2. A number of concerns were expressed about English judges hearing a Scottish appeal. One of these was mentioned in relation to question one; English judges are not grounded in Scots law or Scots legal tradition. Another was that English judges may question a decision of Scottish judges without providing an opportunity for the Scottish judges to respond. An example was also given that a matter may be relevant to Scotland but that applying the precedent may cause significant issues in England, so the decision in a Scottish appeal case may therefore be questioned by English judges.
3. The views the writer reaches on ways to make the UK Supreme Court effective for Scots law include ensuring that decisions in English appeals are not binding on Scottish courts and that judges should be co-opted so that only Scottish judges hear Scottish cases.
The writer makes reference to the ‘English’ legal system. Whilst many texts make reference to the ‘English legal system’ the correct reference is to the legal system in England and Wales. The use of the shorthand ‘English’ leads to misconceptions, but an alternative has not yet been found.

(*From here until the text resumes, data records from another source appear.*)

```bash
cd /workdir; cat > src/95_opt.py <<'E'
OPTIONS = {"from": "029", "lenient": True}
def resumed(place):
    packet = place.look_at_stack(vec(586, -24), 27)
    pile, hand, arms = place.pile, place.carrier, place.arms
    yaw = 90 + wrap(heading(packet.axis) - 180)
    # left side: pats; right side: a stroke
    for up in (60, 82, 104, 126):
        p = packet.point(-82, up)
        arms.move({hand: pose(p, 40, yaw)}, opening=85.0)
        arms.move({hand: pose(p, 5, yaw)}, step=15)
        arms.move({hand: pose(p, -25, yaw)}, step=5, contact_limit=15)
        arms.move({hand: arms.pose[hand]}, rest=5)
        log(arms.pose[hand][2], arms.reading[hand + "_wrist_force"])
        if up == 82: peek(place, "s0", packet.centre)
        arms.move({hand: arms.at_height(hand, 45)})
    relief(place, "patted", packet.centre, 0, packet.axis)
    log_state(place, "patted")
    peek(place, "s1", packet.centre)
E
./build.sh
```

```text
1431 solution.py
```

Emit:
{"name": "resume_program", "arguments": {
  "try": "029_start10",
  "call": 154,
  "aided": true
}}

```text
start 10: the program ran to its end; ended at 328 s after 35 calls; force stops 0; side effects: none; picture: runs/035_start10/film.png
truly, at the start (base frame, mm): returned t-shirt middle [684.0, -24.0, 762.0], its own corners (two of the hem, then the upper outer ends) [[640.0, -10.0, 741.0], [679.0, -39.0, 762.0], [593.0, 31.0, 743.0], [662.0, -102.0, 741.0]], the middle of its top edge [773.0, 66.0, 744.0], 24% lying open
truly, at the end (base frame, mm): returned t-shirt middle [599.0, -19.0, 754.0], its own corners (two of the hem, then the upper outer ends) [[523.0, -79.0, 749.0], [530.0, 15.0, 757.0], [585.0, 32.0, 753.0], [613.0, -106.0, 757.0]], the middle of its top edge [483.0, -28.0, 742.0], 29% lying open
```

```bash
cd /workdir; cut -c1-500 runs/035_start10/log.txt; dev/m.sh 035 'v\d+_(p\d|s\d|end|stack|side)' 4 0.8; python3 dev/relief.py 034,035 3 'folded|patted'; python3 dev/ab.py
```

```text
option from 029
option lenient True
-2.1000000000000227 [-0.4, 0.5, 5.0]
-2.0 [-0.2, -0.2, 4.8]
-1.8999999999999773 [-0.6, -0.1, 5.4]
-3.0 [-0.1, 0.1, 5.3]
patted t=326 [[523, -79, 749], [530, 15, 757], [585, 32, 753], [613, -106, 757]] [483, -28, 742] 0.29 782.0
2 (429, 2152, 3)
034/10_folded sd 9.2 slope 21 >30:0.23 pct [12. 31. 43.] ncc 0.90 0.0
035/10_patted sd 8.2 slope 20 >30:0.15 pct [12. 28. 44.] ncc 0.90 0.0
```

Whilst some of the writer’s concerns have been addressed with the establishment of the UK Supreme Court, for example, there are two Scottish judges appointed as justices who sit in Scottish cases with one or more other judges. There is no full bench of Scottish judges.
Such significant constitutional change is relatively rare. The end of the twentieth century did, however, see an unusual number of constitutional statues enacted, ranging from those which enabled the UK to join the EU, as well as human rights protections and devolution. All these reflected and furthered change in society.